Potentiometric detection of spin polarization expected at the surface of FeTe0.6Se0.4 in the effective p-wave superconducting state

Nowadays, the quest for non-Abelian anyons is attracting tremendous attention. In particular, a Majorana quasiparticle has attracted great interest since the non-Abelian anyon is a key particle for topological quantum computation. Much effort has been paid for the quest of the Majorana state in solids, and some candidate material platforms are reported. Among various materials that can host the Majorana state, chiral p-wave superconductor is one of the suitable materials and the iron-based layered superconductor FeTeSe is one of the promising material platforms because its surface can host effective p-wave superconducting state that is analogous to chiral p-wave superconducting state thanks to its topological surface state.
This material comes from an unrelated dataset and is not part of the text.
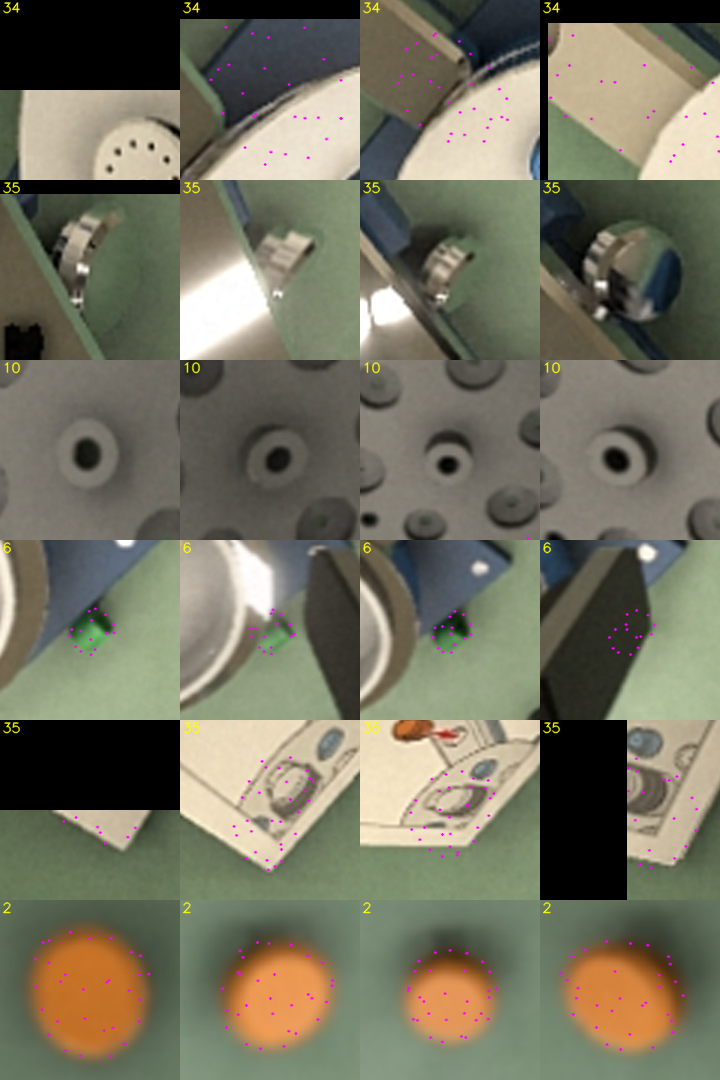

Given that a chiral p-wave superconductor possesses spin polarization, detecting the spin polarization can be evidence for the chiral p-wave trait, which results in the existence of Majorana excitation. Here, we show successful detection of the spin polarization at the surface of FeTe0.6Se0.4 in its superconducting state, where the spin polarization is detected via a potentiometric method. Amplitudes of the spin signal exhibit characteristic dependence for temperature and bias current, suggesting detection of spin polarization of the Bogoliubov quasiparticles. Our achievement opens a new avenue to explore topological superconductivity for fault-tolerant quantum computation.